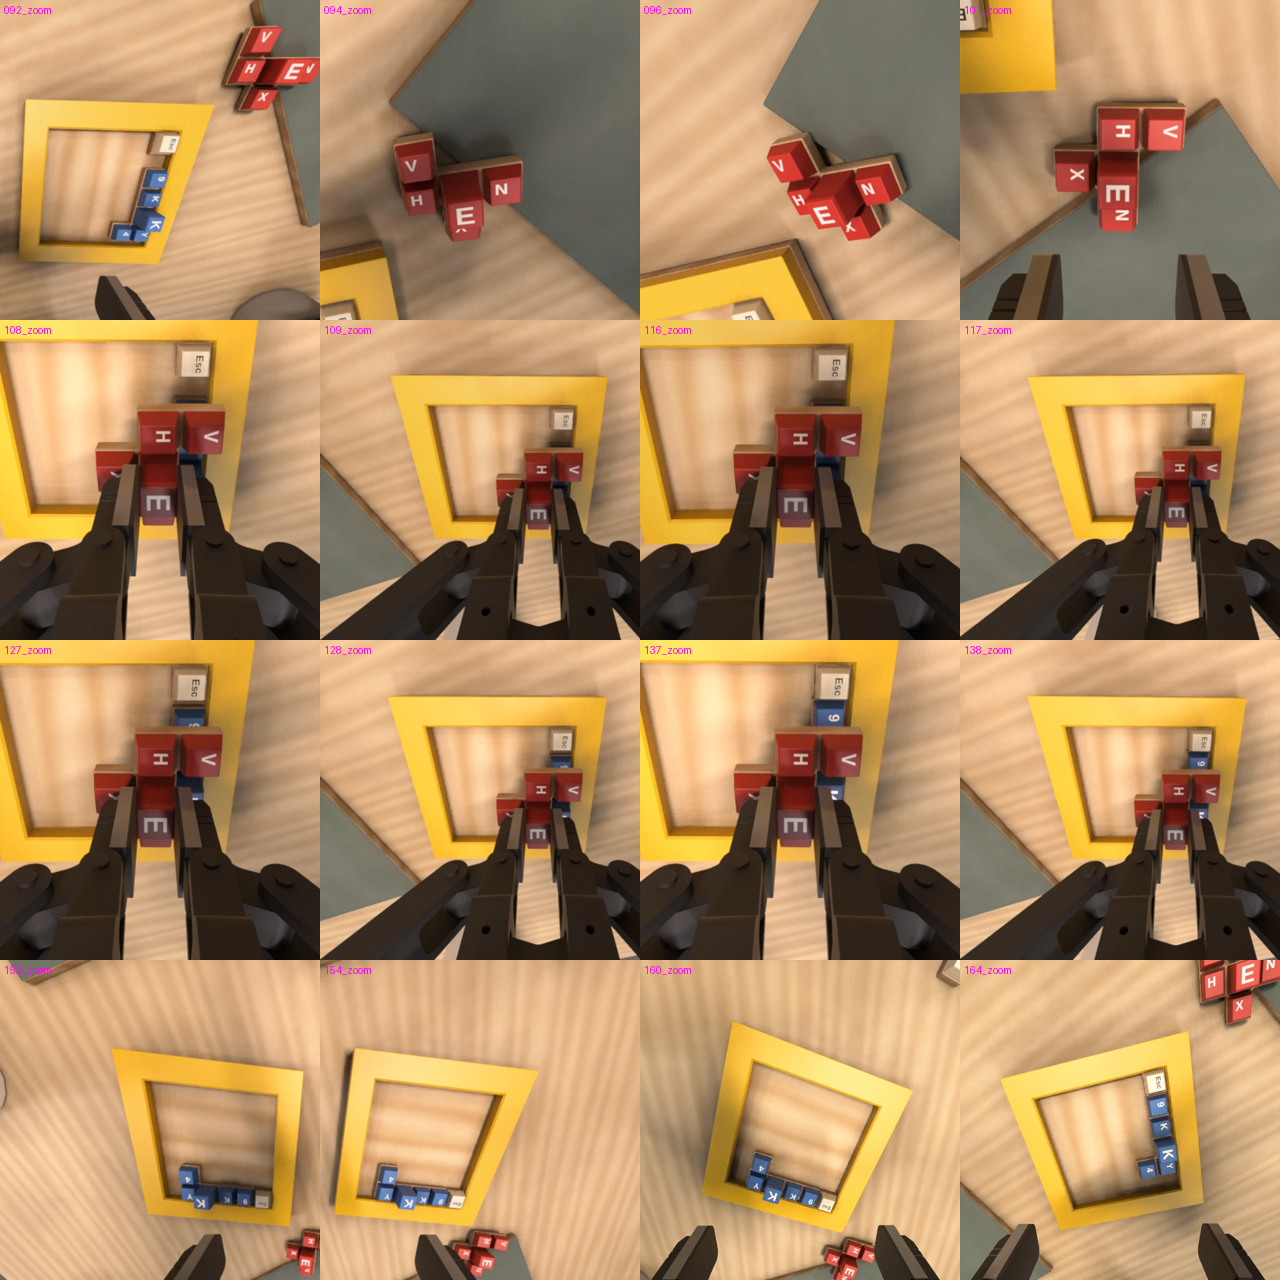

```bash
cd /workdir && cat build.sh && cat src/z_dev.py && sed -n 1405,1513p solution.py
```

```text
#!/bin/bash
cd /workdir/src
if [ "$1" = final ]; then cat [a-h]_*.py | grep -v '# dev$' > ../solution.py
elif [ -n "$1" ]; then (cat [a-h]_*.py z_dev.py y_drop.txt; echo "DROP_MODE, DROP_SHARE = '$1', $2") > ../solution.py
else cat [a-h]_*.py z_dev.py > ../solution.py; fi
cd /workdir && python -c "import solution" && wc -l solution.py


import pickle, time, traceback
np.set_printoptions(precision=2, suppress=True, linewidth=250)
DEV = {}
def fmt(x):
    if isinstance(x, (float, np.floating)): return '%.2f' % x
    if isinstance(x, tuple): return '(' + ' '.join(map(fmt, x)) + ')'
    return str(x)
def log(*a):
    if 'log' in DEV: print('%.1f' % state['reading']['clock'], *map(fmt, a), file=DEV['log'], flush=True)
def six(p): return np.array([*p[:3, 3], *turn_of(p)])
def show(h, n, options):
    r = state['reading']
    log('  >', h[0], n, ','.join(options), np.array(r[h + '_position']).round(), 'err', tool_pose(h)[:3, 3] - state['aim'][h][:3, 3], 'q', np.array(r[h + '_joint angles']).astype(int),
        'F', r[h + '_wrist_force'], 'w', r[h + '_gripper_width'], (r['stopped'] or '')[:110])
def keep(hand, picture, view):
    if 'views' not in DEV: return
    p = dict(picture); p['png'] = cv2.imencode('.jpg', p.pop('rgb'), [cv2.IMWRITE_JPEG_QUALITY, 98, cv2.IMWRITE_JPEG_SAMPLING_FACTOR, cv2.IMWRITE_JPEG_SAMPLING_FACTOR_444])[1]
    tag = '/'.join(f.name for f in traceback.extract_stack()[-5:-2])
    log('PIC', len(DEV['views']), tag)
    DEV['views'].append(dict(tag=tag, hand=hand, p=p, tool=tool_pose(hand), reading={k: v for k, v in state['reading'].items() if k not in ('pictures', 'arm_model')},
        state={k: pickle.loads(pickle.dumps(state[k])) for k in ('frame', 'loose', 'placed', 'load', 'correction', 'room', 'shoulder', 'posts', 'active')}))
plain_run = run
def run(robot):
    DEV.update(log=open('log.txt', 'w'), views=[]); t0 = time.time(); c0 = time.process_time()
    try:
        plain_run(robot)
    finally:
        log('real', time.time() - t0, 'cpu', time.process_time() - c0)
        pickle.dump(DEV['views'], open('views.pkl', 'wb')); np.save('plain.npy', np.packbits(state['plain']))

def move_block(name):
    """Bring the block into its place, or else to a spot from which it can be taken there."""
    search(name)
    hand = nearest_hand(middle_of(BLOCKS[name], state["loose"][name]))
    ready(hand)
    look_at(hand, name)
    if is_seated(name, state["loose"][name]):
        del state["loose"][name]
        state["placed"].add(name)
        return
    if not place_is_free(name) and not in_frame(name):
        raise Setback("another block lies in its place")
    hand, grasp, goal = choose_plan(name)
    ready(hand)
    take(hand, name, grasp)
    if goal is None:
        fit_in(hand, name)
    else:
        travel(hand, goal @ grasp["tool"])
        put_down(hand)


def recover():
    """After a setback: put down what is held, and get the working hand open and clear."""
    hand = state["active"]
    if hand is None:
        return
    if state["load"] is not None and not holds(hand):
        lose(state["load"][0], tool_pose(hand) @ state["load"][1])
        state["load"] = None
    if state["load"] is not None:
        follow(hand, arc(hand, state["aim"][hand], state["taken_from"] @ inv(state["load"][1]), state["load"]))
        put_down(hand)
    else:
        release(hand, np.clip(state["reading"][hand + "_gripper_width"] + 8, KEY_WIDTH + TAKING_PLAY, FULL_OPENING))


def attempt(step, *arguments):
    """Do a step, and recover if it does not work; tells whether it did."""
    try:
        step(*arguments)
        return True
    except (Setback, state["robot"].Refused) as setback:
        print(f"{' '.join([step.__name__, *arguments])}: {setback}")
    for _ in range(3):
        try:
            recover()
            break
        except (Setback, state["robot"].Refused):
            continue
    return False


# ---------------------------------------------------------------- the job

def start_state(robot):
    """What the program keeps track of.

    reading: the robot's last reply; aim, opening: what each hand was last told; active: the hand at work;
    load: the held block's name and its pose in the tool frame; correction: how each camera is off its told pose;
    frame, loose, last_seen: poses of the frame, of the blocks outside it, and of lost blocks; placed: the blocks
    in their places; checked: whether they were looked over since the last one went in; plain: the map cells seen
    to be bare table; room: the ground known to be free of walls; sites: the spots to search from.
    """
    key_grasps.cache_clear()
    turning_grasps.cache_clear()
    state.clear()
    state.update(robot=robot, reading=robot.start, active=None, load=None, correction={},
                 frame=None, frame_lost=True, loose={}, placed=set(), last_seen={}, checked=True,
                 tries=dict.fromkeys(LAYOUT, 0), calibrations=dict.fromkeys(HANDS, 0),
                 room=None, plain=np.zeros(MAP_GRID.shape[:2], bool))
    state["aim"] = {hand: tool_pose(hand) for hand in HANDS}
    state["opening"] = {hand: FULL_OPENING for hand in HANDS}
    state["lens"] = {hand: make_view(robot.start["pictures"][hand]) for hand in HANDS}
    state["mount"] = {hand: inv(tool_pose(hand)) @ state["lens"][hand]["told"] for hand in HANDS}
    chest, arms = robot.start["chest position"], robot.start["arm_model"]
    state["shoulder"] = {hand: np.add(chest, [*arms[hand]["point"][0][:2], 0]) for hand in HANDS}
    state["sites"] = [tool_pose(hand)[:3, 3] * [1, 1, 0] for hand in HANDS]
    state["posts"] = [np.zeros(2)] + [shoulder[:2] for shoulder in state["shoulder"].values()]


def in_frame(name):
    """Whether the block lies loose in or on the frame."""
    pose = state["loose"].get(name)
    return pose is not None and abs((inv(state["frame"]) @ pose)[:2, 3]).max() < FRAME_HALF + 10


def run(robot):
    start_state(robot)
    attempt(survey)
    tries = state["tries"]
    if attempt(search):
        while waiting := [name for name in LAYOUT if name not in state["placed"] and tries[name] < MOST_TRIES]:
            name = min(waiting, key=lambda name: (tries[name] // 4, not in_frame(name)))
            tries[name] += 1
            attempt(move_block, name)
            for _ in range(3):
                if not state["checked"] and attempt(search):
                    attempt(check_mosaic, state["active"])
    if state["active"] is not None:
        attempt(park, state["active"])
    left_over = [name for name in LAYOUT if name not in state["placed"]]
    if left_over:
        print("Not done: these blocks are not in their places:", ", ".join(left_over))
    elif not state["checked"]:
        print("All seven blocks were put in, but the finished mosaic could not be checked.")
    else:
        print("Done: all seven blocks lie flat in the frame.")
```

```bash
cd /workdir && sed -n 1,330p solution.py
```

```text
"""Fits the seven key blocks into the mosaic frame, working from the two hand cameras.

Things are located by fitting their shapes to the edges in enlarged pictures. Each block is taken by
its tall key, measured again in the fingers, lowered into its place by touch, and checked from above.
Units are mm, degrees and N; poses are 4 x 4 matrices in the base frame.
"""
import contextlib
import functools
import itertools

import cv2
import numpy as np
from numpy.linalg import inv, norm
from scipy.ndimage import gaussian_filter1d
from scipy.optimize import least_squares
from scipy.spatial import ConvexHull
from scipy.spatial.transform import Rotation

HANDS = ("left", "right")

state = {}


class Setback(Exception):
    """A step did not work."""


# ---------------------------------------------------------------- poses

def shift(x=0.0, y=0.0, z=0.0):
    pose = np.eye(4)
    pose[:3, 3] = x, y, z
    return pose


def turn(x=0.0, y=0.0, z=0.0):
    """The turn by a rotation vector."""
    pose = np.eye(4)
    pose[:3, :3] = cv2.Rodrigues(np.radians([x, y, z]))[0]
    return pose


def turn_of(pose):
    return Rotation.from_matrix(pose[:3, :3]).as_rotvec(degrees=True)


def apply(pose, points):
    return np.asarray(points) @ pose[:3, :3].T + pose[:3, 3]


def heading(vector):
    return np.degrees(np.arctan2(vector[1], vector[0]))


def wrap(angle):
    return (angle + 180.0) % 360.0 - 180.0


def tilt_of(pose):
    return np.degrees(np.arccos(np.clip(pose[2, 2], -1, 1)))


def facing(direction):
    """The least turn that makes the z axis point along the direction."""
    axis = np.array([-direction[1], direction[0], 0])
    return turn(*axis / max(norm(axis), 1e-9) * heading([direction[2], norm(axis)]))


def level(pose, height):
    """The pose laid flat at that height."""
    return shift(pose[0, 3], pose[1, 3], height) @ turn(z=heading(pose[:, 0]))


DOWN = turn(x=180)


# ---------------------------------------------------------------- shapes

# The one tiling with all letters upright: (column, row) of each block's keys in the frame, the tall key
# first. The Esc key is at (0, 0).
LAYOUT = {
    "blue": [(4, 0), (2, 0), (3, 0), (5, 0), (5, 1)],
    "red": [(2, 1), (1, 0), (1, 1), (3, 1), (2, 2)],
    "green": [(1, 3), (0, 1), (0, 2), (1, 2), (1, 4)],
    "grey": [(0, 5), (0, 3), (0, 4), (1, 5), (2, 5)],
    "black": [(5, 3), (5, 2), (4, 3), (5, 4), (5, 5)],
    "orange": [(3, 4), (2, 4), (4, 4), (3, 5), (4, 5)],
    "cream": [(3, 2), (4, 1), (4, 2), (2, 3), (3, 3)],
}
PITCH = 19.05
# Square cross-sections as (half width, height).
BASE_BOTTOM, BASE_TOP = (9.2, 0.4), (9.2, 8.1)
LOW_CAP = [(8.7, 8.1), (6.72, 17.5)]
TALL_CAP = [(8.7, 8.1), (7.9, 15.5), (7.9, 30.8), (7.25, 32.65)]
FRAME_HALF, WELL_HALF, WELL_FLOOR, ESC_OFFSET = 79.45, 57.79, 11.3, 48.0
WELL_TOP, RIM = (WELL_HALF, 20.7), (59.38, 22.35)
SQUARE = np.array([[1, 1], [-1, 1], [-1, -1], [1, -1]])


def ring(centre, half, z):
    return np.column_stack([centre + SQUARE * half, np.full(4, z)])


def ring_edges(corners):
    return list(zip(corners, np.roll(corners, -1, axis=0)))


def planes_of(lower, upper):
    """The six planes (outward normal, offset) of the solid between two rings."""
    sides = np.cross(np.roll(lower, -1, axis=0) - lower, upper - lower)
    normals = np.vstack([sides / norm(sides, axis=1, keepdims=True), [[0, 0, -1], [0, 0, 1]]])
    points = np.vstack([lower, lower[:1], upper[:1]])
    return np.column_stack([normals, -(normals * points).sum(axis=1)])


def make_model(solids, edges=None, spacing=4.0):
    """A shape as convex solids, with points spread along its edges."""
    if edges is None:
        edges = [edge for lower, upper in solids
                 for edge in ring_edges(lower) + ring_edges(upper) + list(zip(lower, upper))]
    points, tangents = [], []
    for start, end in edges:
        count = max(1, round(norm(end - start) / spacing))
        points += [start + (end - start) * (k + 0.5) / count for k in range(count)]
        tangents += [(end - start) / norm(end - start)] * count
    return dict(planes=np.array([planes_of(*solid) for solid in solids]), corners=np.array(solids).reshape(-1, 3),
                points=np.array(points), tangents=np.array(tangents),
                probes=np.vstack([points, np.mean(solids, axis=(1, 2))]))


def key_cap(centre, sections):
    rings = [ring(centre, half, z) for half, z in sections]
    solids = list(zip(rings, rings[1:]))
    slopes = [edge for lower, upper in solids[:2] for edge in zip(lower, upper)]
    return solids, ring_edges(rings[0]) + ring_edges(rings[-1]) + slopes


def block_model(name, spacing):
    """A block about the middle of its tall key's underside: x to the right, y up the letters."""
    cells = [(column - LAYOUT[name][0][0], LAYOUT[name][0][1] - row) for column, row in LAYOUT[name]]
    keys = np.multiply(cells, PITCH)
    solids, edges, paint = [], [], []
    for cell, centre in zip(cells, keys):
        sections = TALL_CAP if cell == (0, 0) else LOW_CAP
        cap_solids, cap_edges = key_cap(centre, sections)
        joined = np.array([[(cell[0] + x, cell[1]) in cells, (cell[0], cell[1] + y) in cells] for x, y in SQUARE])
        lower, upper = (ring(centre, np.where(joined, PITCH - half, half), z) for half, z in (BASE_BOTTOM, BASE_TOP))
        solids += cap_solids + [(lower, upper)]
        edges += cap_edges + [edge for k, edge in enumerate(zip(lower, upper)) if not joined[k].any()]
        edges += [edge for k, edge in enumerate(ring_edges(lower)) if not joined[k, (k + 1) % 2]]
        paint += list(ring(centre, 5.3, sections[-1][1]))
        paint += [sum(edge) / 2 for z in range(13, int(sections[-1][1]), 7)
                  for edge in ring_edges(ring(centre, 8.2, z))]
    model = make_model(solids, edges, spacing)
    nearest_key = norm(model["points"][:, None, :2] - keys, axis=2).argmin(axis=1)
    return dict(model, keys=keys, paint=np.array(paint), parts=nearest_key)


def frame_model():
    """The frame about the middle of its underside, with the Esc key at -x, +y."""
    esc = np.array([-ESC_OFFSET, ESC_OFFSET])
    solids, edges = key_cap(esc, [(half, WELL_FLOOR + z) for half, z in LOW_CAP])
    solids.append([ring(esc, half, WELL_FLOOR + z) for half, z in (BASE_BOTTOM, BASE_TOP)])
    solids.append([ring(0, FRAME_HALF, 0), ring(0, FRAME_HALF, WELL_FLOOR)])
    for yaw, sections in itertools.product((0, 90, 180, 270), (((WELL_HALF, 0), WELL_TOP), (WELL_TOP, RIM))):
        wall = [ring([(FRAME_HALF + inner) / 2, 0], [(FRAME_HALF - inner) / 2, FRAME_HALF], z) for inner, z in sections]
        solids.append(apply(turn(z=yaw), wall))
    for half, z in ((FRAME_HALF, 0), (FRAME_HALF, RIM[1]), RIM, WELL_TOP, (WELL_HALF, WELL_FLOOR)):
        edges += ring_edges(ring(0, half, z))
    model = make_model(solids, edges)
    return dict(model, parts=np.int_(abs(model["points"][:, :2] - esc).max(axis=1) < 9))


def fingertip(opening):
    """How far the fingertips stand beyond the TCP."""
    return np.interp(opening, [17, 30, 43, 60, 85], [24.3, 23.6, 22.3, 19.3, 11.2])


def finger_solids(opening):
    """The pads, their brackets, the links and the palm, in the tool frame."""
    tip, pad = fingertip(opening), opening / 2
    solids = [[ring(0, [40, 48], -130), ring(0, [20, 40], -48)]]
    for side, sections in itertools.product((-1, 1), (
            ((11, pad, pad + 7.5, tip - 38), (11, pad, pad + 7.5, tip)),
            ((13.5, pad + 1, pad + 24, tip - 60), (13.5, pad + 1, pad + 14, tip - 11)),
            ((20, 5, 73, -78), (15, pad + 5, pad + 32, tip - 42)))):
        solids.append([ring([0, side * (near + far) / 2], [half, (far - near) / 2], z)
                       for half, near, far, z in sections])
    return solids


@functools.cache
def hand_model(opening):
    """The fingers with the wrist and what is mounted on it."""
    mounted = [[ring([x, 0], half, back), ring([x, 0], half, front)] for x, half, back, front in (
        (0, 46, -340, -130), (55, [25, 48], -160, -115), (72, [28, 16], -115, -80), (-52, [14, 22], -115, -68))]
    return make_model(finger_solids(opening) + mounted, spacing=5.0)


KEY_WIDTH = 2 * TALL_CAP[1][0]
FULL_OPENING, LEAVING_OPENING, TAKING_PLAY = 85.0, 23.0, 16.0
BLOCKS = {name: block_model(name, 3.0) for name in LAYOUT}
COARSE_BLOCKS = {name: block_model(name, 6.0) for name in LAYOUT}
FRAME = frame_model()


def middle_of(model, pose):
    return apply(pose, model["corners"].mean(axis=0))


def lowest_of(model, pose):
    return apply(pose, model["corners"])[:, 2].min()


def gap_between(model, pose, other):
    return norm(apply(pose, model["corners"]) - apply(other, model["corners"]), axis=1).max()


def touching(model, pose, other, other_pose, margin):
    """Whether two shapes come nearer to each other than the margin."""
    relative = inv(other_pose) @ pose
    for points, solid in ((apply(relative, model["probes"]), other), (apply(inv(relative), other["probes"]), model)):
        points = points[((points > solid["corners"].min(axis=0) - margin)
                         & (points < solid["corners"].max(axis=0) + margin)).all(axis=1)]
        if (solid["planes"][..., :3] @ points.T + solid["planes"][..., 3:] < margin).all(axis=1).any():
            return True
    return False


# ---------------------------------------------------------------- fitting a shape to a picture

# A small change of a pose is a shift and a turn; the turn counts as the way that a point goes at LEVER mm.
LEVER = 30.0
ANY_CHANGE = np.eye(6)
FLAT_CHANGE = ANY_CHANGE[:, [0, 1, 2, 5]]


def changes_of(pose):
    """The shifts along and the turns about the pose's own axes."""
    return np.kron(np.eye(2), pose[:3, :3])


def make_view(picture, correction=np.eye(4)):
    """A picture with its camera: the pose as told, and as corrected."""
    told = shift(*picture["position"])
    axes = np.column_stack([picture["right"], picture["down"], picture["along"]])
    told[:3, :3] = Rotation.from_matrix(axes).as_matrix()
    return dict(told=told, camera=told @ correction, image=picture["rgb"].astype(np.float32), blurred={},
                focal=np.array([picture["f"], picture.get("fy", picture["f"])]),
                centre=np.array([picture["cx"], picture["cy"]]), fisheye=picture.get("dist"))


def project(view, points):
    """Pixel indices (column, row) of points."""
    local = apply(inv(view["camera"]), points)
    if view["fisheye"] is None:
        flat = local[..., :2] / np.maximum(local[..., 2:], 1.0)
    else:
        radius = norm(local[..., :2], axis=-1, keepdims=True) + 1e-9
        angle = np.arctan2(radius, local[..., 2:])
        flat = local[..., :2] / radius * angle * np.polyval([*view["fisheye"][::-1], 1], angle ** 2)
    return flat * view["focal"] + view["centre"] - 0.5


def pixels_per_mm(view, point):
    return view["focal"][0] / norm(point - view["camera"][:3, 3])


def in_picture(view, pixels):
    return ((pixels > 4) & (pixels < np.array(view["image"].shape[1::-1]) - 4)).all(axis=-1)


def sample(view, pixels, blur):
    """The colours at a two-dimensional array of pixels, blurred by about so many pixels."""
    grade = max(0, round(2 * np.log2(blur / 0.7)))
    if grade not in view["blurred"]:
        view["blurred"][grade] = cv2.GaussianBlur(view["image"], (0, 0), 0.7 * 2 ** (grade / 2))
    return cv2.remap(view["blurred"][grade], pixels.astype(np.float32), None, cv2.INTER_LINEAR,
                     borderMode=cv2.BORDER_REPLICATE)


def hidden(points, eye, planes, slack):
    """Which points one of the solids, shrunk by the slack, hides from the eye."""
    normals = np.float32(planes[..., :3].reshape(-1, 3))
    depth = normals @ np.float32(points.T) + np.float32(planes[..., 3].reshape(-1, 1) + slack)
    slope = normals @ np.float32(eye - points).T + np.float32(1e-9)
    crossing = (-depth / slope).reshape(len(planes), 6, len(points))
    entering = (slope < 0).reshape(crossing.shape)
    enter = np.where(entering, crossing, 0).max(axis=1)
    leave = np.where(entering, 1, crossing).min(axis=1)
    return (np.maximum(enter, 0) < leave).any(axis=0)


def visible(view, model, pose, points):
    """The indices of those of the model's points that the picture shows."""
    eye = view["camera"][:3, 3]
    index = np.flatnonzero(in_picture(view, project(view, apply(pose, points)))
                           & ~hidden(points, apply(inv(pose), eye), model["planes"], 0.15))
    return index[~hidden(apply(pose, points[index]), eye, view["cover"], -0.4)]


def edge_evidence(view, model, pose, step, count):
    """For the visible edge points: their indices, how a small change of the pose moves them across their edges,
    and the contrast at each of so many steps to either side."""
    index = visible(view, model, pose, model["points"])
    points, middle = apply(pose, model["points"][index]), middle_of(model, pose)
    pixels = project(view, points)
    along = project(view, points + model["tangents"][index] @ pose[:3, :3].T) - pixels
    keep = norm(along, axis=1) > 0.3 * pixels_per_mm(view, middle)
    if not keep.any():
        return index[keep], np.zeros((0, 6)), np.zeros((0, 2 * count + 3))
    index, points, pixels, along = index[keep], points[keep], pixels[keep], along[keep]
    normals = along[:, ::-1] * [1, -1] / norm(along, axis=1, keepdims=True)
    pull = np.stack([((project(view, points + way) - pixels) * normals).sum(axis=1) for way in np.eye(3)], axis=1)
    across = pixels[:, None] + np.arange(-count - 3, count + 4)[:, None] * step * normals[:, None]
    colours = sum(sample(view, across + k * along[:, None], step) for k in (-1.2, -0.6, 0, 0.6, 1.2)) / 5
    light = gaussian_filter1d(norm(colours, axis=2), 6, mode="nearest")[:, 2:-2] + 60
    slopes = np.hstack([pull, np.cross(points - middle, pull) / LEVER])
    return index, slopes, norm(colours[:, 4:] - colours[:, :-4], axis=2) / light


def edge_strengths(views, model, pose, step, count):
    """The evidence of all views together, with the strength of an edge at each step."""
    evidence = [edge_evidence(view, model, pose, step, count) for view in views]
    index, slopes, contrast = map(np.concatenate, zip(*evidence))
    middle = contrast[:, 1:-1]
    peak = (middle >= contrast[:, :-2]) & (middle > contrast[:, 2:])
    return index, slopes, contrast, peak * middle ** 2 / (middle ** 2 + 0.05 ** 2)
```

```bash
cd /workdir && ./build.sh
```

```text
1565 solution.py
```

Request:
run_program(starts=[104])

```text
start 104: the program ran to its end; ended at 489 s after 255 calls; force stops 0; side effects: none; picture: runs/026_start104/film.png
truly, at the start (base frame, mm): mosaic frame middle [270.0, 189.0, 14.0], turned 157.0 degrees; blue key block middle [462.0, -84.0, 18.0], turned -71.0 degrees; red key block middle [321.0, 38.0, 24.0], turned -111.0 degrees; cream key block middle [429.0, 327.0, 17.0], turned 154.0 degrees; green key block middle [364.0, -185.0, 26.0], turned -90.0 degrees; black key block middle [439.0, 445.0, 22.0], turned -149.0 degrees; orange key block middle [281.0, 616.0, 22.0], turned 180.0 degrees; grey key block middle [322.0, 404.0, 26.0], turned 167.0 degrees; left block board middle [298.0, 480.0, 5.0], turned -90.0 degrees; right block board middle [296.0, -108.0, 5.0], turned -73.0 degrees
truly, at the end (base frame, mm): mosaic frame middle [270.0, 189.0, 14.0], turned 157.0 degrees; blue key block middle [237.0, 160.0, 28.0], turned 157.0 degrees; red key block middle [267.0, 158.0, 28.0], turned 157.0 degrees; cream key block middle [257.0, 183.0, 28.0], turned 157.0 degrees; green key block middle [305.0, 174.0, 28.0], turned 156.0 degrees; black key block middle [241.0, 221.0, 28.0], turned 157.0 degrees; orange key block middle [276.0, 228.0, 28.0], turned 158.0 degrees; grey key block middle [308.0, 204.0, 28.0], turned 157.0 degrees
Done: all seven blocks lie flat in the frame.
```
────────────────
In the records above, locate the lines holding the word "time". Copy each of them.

import pickle, time, traceback
    DEV.update(log=open('log.txt', 'w'), views=[]); t0 = time.time(); c0 = time.process_time()
        log('real', time.time() - t0, 'cpu', time.process_time() - c0)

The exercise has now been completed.